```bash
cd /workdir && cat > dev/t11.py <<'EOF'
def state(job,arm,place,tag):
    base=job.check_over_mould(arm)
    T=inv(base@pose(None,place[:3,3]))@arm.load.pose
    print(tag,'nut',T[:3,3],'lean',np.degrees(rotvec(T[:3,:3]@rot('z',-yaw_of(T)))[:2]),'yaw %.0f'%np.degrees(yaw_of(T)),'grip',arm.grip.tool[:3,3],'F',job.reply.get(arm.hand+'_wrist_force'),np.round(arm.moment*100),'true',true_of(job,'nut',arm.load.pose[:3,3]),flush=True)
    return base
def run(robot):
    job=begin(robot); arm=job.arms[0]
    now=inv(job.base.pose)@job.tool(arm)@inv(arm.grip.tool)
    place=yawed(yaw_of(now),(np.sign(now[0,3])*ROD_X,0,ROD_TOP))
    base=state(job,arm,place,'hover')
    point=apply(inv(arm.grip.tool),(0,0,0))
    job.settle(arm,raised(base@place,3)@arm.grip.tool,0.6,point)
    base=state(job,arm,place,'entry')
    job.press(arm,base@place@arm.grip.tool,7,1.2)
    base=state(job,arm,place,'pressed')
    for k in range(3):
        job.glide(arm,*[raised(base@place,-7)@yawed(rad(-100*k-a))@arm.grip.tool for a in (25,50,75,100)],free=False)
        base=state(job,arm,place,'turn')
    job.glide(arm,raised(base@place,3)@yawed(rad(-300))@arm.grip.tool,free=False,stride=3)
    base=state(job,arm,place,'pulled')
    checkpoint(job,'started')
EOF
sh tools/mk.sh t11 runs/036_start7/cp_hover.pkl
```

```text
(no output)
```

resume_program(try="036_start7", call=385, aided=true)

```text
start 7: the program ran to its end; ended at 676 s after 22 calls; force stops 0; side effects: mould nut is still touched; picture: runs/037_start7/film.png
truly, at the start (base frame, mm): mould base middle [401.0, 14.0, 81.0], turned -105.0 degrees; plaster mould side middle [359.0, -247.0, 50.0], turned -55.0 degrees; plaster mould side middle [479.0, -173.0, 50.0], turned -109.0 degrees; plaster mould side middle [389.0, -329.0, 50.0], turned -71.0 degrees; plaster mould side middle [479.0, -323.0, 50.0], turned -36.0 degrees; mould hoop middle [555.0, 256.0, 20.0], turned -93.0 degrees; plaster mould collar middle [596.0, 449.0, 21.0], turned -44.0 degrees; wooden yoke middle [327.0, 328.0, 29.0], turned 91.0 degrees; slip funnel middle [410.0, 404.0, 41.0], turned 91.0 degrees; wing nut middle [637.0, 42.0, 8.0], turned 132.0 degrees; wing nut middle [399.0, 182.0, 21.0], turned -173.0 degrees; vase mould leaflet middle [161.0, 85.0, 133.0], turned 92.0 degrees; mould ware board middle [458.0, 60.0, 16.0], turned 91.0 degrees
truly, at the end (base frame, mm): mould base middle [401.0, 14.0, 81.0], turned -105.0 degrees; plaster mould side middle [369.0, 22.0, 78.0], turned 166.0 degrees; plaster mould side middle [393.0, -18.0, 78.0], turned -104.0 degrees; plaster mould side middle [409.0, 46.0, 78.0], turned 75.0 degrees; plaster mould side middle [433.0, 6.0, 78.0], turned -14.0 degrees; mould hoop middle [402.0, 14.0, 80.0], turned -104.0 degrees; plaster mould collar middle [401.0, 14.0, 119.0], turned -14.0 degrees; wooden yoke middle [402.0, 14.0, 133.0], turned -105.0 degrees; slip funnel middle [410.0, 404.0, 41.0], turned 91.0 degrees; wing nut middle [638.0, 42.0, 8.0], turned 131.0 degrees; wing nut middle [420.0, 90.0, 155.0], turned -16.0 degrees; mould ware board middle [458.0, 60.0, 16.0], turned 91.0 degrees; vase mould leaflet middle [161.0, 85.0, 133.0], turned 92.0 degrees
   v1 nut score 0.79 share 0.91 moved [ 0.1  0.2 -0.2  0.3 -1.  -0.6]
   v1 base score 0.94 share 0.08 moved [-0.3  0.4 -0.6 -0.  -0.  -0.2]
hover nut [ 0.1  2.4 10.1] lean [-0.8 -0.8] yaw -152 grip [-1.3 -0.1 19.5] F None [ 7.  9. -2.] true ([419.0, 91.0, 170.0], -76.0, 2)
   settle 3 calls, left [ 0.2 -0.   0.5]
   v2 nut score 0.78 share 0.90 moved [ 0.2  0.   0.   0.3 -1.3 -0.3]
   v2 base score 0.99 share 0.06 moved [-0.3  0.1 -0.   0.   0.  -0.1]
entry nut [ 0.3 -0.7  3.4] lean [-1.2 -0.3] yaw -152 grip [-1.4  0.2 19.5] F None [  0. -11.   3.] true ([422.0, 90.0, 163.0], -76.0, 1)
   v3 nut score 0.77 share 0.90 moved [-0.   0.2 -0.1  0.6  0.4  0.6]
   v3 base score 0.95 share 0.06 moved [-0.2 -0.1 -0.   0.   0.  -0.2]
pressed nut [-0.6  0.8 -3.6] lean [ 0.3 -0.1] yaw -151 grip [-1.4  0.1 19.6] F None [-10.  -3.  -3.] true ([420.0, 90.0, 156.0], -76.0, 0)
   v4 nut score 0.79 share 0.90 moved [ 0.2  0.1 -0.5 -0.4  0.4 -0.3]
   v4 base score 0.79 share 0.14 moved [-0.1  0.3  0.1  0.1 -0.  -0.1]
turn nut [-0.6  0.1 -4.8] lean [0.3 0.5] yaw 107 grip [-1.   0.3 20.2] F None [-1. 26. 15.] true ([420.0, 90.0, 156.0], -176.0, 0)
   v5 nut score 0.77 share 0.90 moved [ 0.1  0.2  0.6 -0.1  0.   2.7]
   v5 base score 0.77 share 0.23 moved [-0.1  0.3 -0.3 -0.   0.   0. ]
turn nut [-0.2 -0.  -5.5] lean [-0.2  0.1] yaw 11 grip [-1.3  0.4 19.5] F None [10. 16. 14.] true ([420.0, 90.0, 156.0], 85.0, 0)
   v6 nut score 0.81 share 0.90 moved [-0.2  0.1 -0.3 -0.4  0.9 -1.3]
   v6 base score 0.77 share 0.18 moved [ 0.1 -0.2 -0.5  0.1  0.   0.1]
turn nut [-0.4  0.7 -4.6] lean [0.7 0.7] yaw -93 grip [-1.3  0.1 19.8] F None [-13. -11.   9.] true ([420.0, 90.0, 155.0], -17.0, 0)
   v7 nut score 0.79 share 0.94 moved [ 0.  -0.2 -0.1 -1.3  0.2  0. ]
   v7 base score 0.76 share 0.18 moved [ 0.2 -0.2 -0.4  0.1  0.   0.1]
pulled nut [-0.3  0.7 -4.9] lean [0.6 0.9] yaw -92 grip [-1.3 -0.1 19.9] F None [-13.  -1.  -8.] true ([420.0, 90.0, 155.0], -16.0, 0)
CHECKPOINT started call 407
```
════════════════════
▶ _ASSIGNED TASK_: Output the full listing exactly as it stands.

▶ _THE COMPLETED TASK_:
```bash
cd /workdir && cat > dev/t11.py <<'EOF'
def state(job,arm,place,tag):
    base=job.check_over_mould(arm)
    T=inv(base@pose(None,place[:3,3]))@arm.load.pose
    print(tag,'nut',T[:3,3],'lean',np.degrees(rotvec(T[:3,:3]@rot('z',-yaw_of(T)))[:2]),'yaw %.0f'%np.degrees(yaw_of(T)),'grip',arm.grip.tool[:3,3],'F',job.reply.get(arm.hand+'_wrist_force'),np.round(arm.moment*100),'true',true_of(job,'nut',arm.load.pose[:3,3]),flush=True)
    return base
def run(robot):
    job=begin(robot); arm=job.arms[0]
    now=inv(job.base.pose)@job.tool(arm)@inv(arm.grip.tool)
    place=yawed(yaw_of(now),(np.sign(now[0,3])*ROD_X,0,ROD_TOP))
    base=state(job,arm,place,'hover')
    point=apply(inv(arm.grip.tool),(0,0,0))
    job.settle(arm,raised(base@place,3)@arm.grip.tool,0.6,point)
    base=state(job,arm,place,'entry')
    job.press(arm,base@place@arm.grip.tool,7,1.2)
    base=state(job,arm,place,'pressed')
    for k in range(3):
        job.glide(arm,*[raised(base@place,-7)@yawed(rad(-100*k-a))@arm.grip.tool for a in (25,50,75,100)],free=False)
        base=state(job,arm,place,'turn')
    job.glide(arm,raised(base@place,3)@yawed(rad(-300))@arm.grip.tool,free=False,stride=3)
    base=state(job,arm,place,'pulled')
    checkpoint(job,'started')
EOF
sh tools/mk.sh t11 runs/036_start7/cp_hover.pkl
```

```text
(no output)
```

resume_program(try="036_start7", call=385, aided=true)

```text
start 7: the program ran to its end; ended at 676 s after 22 calls; force stops 0; side effects: mould nut is still touched; picture: runs/037_start7/film.png
truly, at the start (base frame, mm): mould base middle [401.0, 14.0, 81.0], turned -105.0 degrees; plaster mould side middle [359.0, -247.0, 50.0], turned -55.0 degrees; plaster mould side middle [479.0, -173.0, 50.0], turned -109.0 degrees; plaster mould side middle [389.0, -329.0, 50.0], turned -71.0 degrees; plaster mould side middle [479.0, -323.0, 50.0], turned -36.0 degrees; mould hoop middle [555.0, 256.0, 20.0], turned -93.0 degrees; plaster mould collar middle [596.0, 449.0, 21.0], turned -44.0 degrees; wooden yoke middle [327.0, 328.0, 29.0], turned 91.0 degrees; slip funnel middle [410.0, 404.0, 41.0], turned 91.0 degrees; wing nut middle [637.0, 42.0, 8.0], turned 132.0 degrees; wing nut middle [399.0, 182.0, 21.0], turned -173.0 degrees; vase mould leaflet middle [161.0, 85.0, 133.0], turned 92.0 degrees; mould ware board middle [458.0, 60.0, 16.0], turned 91.0 degrees
truly, at the end (base frame, mm): mould base middle [401.0, 14.0, 81.0], turned -105.0 degrees; plaster mould side middle [369.0, 22.0, 78.0], turned 166.0 degrees; plaster mould side middle [393.0, -18.0, 78.0], turned -104.0 degrees; plaster mould side middle [409.0, 46.0, 78.0], turned 75.0 degrees; plaster mould side middle [433.0, 6.0, 78.0], turned -14.0 degrees; mould hoop middle [402.0, 14.0, 80.0], turned -104.0 degrees; plaster mould collar middle [401.0, 14.0, 119.0], turned -14.0 degrees; wooden yoke middle [402.0, 14.0, 133.0], turned -105.0 degrees; slip funnel middle [410.0, 404.0, 41.0], turned 91.0 degrees; wing nut middle [638.0, 42.0, 8.0], turned 131.0 degrees; wing nut middle [420.0, 90.0, 155.0], turned -16.0 degrees; mould ware board middle [458.0, 60.0, 16.0], turned 91.0 degrees; vase mould leaflet middle [161.0, 85.0, 133.0], turned 92.0 degrees
   v1 nut score 0.79 share 0.91 moved [ 0.1  0.2 -0.2  0.3 -1.  -0.6]
   v1 base score 0.94 share 0.08 moved [-0.3  0.4 -0.6 -0.  -0.  -0.2]
hover nut [ 0.1  2.4 10.1] lean [-0.8 -0.8] yaw -152 grip [-1.3 -0.1 19.5] F None [ 7.  9. -2.] true ([419.0, 91.0, 170.0], -76.0, 2)
   settle 3 calls, left [ 0.2 -0.   0.5]
   v2 nut score 0.78 share 0.90 moved [ 0.2  0.   0.   0.3 -1.3 -0.3]
   v2 base score 0.99 share 0.06 moved [-0.3  0.1 -0.   0.   0.  -0.1]
entry nut [ 0.3 -0.7  3.4] lean [-1.2 -0.3] yaw -152 grip [-1.4  0.2 19.5] F None [  0. -11.   3.] true ([422.0, 90.0, 163.0], -76.0, 1)
   v3 nut score 0.77 share 0.90 moved [-0.   0.2 -0.1  0.6  0.4  0.6]
   v3 base score 0.95 share 0.06 moved [-0.2 -0.1 -0.   0.   0.  -0.2]
pressed nut [-0.6  0.8 -3.6] lean [ 0.3 -0.1] yaw -151 grip [-1.4  0.1 19.6] F None [-10.  -3.  -3.] true ([420.0, 90.0, 156.0], -76.0, 0)
   v4 nut score 0.79 share 0.90 moved [ 0.2  0.1 -0.5 -0.4  0.4 -0.3]
   v4 base score 0.79 share 0.14 moved [-0.1  0.3  0.1  0.1 -0.  -0.1]
turn nut [-0.6  0.1 -4.8] lean [0.3 0.5] yaw 107 grip [-1.   0.3 20.2] F None [-1. 26. 15.] true ([420.0, 90.0, 156.0], -176.0, 0)
   v5 nut score 0.77 share 0.90 moved [ 0.1  0.2  0.6 -0.1  0.   2.7]
   v5 base score 0.77 share 0.23 moved [-0.1  0.3 -0.3 -0.   0.   0. ]
turn nut [-0.2 -0.  -5.5] lean [-0.2  0.1] yaw 11 grip [-1.3  0.4 19.5] F None [10. 16. 14.] true ([420.0, 90.0, 156.0], 85.0, 0)
   v6 nut score 0.81 share 0.90 moved [-0.2  0.1 -0.3 -0.4  0.9 -1.3]
   v6 base score 0.77 share 0.18 moved [ 0.1 -0.2 -0.5  0.1  0.   0.1]
turn nut [-0.4  0.7 -4.6] lean [0.7 0.7] yaw -93 grip [-1.3  0.1 19.8] F None [-13. -11.   9.] true ([420.0, 90.0, 155.0], -17.0, 0)
   v7 nut score 0.79 share 0.94 moved [ 0.  -0.2 -0.1 -1.3  0.2  0. ]
   v7 base score 0.76 share 0.18 moved [ 0.2 -0.2 -0.4  0.1  0.   0.1]
pulled nut [-0.3  0.7 -4.9] lean [0.6 0.9] yaw -92 grip [-1.3 -0.1 19.9] F None [-13.  -1.  -8.] true ([420.0, 90.0, 155.0], -16.0, 0)
CHECKPOINT started call 407
```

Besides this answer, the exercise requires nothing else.